Researchers have developed the first RAG-based legal question-answering system for the Nepali language, targeting a domain where AI tools have been largely absent due to limited training data. The system retrieves relevant legal documents using BM25 and multilingual E5 large models applied to chunked case law texts from the Nepal Kanun Patrika archive. BM25 retrieval achieved a top precision-at-one of 91 percent, while the multilingual E5 large model reached up to 75 percent. Generated answers were evaluated at 74 percent groundedness, 85 percent truthfulness by an automated judge, and 84 percent truthfulness by human evaluators, with a 92 percent successful answer generation rate.

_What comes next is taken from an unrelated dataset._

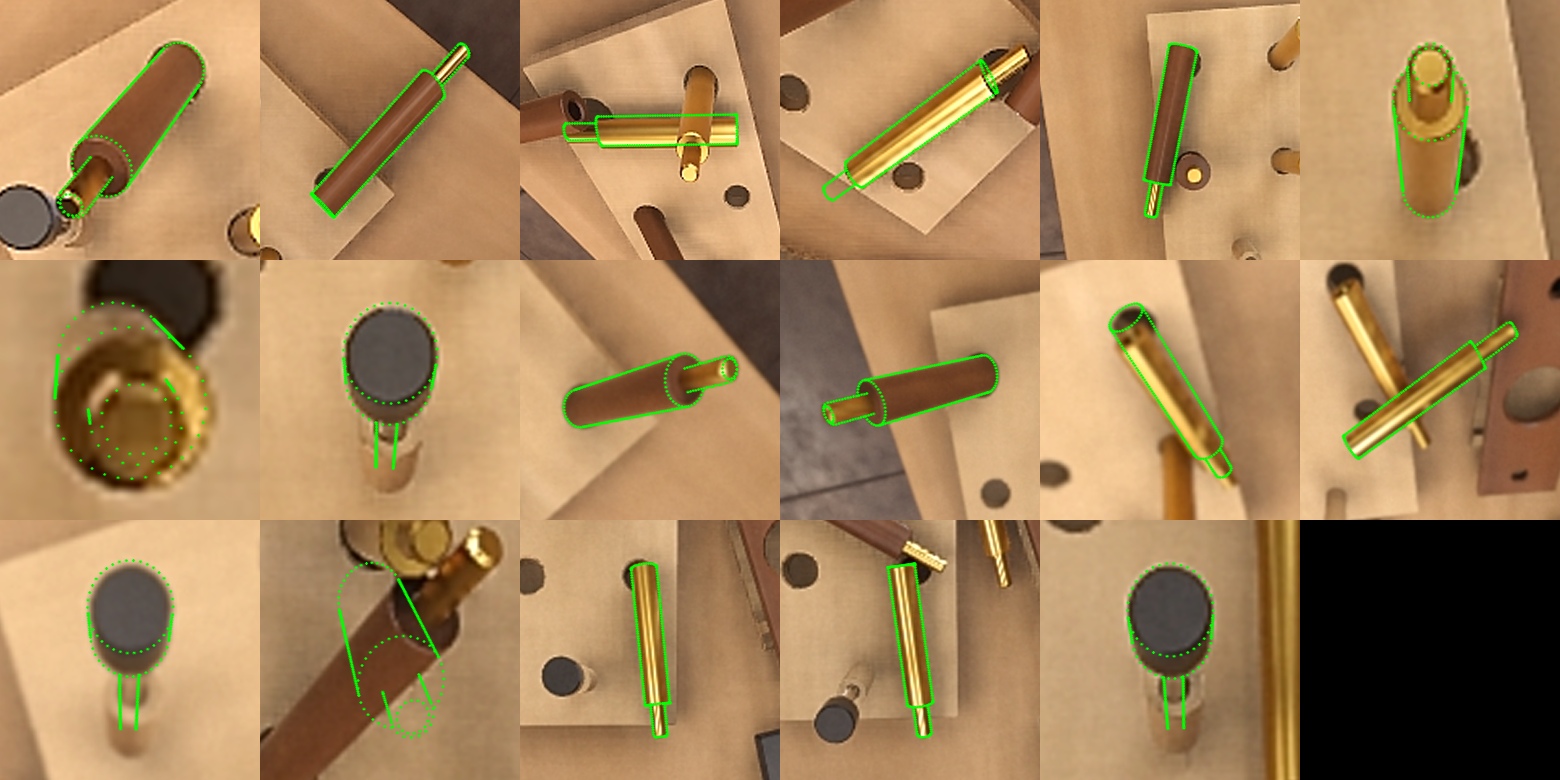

The study argues these results demonstrate that RAG pipelines can meaningfully close the gap in legal AI for low-resource languages, providing a replicable framework for similar underserved legal systems.

What's missing

The study does not detail the size or diversity of the case law dataset used, potential biases in the Nepal Kanun Patrika archive's coverage, how the system performs on out-of-domain or ambiguous legal queries, or whether the automated judge model was validated against broader human evaluation benchmarks. The generalizability of these results to other low-resource languages or legal jurisdictions is also not addressed.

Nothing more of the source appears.